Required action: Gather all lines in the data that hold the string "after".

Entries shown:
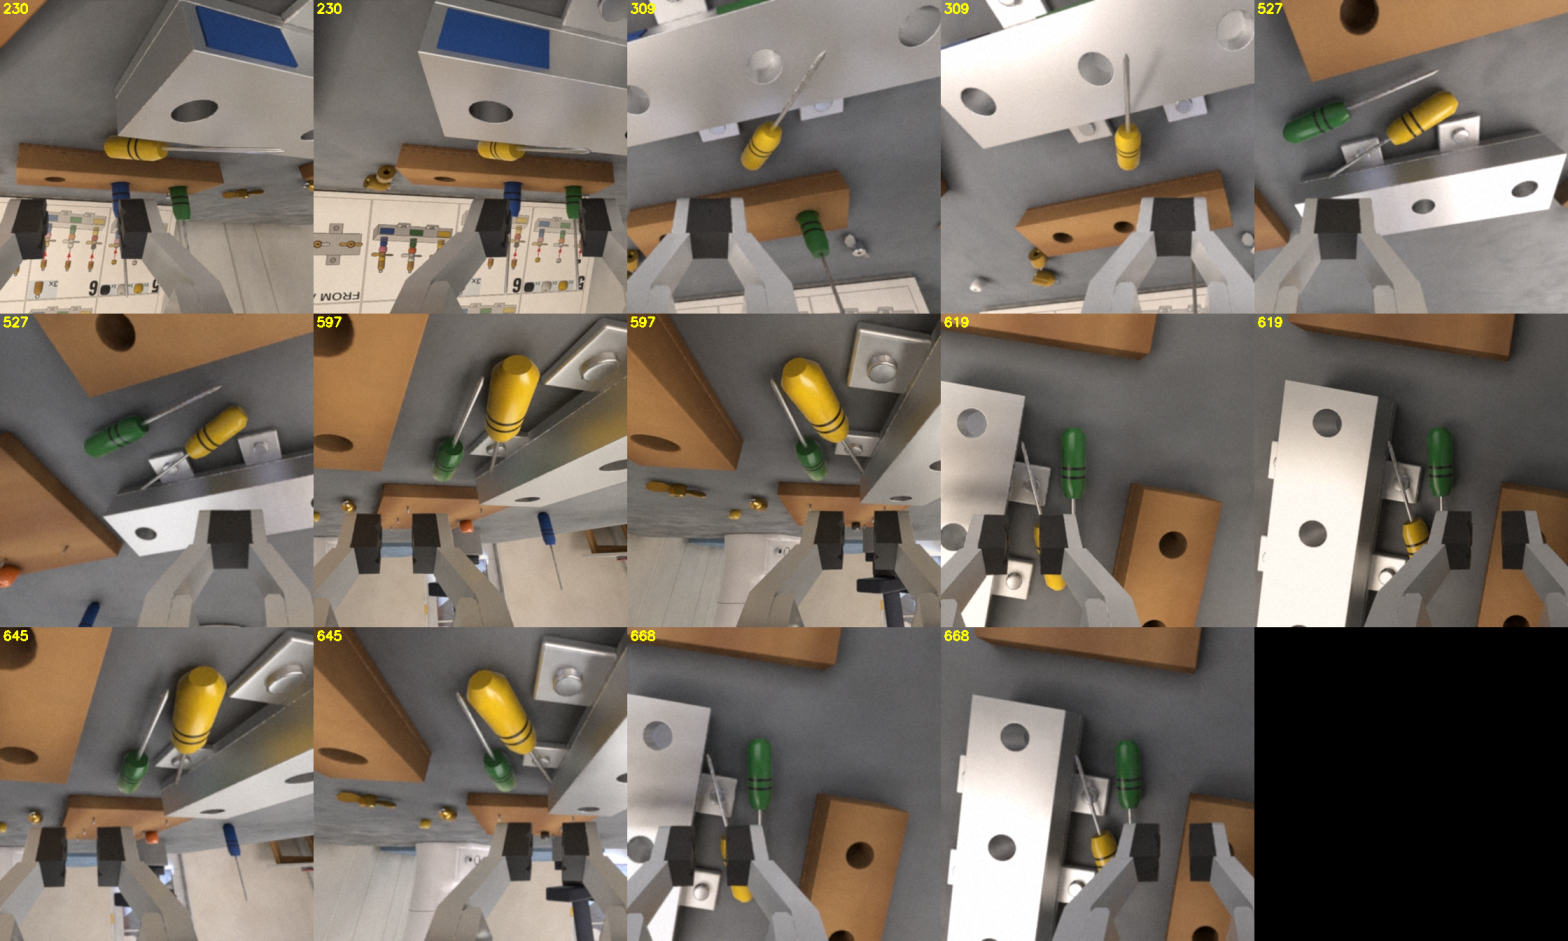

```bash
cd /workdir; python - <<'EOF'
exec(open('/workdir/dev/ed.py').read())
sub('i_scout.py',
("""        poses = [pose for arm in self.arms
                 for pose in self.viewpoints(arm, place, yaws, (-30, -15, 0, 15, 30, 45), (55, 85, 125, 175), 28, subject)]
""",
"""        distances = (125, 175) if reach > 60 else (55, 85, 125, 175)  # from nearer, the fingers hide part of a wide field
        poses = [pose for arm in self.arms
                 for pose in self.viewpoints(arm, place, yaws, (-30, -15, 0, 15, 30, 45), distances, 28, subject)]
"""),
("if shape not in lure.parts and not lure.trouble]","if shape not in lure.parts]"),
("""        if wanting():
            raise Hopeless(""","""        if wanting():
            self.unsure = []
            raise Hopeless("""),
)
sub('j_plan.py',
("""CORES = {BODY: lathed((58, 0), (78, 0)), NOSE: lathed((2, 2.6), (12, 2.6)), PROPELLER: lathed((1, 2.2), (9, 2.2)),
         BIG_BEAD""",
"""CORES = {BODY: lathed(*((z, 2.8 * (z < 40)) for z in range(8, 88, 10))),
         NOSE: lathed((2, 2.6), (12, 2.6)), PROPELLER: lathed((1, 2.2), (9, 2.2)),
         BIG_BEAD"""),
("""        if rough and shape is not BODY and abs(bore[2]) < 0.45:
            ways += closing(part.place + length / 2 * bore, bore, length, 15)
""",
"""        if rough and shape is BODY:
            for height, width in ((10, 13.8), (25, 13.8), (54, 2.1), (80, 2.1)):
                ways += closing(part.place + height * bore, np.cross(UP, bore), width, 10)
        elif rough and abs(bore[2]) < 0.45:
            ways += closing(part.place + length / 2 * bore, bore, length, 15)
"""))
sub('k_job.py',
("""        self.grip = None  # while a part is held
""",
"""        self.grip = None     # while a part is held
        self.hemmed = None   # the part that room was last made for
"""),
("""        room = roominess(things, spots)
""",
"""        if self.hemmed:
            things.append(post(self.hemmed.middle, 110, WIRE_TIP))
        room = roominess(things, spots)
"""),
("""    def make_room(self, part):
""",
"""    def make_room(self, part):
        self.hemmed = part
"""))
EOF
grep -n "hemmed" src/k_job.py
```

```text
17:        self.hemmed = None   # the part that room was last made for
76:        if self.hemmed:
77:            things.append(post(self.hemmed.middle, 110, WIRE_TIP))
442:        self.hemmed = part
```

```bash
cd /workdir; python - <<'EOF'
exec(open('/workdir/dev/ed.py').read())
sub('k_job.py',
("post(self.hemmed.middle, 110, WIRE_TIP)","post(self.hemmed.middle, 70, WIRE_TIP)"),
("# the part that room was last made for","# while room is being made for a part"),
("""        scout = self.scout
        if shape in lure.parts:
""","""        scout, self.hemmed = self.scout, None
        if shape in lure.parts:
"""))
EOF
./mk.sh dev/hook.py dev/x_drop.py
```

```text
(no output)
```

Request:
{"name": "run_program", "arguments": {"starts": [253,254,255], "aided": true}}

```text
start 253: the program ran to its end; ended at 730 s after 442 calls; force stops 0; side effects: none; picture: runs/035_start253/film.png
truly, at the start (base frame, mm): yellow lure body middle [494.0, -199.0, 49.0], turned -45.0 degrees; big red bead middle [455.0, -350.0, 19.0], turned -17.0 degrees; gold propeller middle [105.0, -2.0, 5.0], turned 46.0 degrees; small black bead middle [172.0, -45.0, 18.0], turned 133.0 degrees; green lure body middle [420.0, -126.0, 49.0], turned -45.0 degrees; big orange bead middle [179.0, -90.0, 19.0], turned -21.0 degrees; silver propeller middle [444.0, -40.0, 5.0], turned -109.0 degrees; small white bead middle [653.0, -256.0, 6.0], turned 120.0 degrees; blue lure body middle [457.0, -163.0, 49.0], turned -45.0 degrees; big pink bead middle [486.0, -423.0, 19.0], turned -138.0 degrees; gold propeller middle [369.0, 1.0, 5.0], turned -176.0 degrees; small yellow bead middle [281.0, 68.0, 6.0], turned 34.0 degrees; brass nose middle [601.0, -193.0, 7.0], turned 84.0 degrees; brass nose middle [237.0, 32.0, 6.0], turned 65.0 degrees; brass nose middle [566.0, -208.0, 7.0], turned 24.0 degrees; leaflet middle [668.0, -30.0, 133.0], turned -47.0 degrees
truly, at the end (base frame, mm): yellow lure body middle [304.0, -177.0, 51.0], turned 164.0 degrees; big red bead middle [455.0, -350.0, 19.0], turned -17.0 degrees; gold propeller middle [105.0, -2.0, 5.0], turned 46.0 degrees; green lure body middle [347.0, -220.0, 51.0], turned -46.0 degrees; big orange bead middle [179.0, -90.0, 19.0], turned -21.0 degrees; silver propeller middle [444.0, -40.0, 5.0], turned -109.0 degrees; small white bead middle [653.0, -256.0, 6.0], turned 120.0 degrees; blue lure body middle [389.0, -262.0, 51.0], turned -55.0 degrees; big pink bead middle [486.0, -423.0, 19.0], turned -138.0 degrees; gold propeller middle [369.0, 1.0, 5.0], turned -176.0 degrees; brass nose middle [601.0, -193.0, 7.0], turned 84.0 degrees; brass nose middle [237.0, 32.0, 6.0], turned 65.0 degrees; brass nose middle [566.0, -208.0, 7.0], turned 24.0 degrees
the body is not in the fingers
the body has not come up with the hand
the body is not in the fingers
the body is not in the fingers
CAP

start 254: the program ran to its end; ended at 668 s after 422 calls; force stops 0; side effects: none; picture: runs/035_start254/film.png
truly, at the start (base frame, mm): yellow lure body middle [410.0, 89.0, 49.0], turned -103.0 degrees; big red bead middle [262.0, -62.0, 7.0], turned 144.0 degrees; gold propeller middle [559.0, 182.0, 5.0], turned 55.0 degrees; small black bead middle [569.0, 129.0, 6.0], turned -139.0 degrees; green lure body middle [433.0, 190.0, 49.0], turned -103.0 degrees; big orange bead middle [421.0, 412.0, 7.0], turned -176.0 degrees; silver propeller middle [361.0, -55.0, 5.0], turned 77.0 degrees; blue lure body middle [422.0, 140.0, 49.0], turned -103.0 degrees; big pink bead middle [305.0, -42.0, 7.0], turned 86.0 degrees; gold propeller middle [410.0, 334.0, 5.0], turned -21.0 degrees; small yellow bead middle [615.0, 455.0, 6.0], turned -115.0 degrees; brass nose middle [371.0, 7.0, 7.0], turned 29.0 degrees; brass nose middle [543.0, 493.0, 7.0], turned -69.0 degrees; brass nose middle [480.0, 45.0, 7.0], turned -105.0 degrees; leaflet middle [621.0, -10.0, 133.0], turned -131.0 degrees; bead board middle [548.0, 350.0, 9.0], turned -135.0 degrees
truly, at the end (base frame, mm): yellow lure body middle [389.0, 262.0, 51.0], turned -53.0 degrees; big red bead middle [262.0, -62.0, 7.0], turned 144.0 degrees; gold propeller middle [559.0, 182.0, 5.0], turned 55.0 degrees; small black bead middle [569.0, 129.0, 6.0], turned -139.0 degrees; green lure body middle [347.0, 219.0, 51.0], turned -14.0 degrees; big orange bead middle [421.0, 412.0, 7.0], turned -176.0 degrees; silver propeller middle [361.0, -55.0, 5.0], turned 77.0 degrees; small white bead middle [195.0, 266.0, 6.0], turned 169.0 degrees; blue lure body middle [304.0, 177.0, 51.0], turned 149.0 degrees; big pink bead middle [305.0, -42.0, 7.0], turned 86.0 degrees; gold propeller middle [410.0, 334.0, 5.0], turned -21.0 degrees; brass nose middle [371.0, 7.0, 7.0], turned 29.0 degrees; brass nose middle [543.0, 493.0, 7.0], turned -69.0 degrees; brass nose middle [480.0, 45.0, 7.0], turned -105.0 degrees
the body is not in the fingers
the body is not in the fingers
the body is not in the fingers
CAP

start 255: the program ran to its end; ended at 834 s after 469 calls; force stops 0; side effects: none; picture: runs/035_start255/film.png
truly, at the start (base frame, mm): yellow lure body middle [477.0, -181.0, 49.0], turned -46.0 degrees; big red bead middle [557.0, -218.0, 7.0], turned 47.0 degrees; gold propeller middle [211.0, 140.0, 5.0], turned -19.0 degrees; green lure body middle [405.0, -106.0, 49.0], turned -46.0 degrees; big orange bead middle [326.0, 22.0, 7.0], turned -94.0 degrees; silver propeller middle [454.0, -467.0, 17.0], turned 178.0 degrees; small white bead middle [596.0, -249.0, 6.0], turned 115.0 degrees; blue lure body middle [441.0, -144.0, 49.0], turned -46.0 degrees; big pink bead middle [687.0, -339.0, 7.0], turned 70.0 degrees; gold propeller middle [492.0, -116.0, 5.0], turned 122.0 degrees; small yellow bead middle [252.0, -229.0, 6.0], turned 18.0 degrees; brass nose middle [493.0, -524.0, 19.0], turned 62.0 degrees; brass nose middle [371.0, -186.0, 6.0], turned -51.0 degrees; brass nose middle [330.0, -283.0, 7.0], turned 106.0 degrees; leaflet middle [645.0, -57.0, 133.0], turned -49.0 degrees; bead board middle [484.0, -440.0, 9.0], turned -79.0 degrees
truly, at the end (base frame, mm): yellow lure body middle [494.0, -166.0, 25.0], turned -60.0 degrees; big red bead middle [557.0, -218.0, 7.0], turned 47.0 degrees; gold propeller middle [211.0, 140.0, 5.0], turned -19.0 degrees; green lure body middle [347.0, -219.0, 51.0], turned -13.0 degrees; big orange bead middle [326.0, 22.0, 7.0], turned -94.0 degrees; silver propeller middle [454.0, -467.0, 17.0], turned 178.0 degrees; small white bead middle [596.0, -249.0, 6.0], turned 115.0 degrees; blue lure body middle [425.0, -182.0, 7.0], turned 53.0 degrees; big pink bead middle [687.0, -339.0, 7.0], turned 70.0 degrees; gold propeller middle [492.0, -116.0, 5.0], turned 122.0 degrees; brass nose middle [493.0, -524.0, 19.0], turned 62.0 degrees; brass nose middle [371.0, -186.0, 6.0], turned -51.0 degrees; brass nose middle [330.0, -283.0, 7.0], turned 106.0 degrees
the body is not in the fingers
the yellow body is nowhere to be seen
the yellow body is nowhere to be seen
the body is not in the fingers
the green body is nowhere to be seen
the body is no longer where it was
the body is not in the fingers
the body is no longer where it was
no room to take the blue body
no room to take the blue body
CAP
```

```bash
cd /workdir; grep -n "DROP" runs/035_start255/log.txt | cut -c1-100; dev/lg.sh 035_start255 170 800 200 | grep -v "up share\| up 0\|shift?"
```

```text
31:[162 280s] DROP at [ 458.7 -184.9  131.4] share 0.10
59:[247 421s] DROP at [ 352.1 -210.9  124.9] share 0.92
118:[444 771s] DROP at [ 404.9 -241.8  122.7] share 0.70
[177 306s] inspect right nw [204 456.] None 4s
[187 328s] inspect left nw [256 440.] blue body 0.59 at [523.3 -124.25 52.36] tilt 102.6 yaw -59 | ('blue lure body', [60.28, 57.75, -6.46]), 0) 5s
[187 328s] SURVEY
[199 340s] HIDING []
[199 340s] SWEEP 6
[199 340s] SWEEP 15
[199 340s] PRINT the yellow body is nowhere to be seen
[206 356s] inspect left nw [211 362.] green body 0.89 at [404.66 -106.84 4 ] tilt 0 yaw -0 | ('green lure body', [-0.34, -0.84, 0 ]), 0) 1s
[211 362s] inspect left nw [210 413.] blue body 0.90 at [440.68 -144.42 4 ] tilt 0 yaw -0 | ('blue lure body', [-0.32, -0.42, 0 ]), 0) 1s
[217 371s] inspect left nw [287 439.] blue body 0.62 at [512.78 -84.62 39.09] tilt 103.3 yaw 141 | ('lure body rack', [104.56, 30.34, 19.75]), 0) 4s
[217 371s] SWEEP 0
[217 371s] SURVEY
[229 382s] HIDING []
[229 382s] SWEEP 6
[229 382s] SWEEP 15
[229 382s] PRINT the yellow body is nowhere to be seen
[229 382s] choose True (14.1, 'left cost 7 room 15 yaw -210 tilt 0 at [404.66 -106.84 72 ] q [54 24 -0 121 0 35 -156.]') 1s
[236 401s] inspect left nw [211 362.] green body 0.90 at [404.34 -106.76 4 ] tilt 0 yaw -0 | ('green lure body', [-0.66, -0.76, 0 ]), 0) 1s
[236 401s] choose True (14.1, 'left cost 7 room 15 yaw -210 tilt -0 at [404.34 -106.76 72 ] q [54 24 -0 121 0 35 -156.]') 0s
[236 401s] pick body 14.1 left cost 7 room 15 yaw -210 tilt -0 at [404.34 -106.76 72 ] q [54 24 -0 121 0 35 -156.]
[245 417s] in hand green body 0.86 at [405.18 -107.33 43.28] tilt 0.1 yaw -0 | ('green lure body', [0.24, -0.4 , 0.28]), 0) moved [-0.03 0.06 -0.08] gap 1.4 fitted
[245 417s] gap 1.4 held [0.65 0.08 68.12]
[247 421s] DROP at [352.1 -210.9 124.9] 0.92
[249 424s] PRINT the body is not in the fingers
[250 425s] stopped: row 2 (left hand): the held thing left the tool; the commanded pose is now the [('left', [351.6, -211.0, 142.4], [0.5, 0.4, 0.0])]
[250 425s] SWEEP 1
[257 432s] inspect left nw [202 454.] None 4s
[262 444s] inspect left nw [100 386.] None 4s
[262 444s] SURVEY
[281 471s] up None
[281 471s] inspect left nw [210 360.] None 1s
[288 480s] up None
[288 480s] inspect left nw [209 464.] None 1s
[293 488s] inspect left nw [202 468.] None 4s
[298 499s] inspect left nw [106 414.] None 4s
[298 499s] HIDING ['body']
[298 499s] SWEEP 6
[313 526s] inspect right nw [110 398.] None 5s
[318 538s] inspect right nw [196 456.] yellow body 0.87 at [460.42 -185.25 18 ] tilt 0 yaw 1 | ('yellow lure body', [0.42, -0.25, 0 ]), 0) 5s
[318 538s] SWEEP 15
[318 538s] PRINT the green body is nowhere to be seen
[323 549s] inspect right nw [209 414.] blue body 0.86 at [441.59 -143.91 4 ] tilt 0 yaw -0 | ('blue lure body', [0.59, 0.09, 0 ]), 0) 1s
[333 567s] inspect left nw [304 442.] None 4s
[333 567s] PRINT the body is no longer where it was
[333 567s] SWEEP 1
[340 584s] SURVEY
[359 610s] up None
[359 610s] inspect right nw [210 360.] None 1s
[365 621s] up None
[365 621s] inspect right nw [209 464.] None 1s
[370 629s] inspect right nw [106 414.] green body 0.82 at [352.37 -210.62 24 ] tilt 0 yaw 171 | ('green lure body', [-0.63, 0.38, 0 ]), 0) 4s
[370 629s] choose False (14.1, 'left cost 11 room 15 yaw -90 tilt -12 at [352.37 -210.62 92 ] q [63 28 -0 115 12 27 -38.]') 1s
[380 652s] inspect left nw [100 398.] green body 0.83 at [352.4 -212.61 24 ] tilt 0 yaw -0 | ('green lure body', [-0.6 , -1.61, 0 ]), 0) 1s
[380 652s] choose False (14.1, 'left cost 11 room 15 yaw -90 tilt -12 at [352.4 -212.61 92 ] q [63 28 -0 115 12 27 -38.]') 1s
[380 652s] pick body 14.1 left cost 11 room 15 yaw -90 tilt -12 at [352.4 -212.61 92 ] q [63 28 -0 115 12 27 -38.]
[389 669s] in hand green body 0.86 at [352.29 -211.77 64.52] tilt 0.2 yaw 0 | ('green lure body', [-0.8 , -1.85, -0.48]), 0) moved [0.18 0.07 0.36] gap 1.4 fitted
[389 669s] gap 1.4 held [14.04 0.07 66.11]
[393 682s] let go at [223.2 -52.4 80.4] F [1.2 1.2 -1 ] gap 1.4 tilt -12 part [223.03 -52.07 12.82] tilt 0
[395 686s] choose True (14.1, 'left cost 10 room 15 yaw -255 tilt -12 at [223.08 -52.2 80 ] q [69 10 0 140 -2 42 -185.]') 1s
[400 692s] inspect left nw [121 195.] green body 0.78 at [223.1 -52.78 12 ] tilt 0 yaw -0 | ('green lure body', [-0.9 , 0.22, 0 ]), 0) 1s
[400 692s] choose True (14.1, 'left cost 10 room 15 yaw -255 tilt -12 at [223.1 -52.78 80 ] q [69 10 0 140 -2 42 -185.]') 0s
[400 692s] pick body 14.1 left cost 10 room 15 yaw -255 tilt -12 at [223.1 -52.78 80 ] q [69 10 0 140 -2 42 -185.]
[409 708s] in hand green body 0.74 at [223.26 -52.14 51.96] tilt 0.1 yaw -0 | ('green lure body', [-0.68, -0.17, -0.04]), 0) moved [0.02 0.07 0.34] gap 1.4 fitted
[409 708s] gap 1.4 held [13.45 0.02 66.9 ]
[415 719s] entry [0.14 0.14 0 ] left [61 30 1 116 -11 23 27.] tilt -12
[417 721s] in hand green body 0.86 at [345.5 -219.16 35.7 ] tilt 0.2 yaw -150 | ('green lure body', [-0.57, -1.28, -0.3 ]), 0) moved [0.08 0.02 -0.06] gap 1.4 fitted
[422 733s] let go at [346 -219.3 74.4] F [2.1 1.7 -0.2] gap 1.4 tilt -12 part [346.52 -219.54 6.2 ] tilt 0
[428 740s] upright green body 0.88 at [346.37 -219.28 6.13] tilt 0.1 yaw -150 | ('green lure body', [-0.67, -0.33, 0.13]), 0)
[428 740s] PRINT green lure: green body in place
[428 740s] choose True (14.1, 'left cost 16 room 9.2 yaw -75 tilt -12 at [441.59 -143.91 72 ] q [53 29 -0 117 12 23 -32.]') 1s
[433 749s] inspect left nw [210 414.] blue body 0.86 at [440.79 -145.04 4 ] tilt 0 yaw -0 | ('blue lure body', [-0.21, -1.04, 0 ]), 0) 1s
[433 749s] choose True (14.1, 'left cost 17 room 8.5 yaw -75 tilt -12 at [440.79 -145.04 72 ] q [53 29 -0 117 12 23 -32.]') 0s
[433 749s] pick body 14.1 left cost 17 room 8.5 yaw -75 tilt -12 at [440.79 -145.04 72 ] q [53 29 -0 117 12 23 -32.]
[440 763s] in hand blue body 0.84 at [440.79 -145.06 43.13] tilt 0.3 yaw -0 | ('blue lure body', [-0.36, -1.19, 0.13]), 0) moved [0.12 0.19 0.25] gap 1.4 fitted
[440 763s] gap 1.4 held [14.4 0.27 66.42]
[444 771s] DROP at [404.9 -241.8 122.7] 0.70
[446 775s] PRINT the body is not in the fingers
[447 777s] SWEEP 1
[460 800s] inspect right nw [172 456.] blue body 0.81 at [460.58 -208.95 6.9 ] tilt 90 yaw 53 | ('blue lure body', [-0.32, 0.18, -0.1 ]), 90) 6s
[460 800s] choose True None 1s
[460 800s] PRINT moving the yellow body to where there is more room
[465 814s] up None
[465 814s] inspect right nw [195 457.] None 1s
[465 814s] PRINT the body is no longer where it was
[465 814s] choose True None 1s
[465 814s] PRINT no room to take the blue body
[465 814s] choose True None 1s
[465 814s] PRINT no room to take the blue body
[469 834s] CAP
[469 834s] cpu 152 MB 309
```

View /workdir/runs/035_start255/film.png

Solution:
start 253: the program ran to its end; ended at 730 s after 442 calls; force stops 0; side effects: none; picture: runs/035_start253/film.png
start 254: the program ran to its end; ended at 668 s after 422 calls; force stops 0; side effects: none; picture: runs/035_start254/film.png
start 255: the program ran to its end; ended at 834 s after 469 calls; force stops 0; side effects: none; picture: runs/035_start255/film.png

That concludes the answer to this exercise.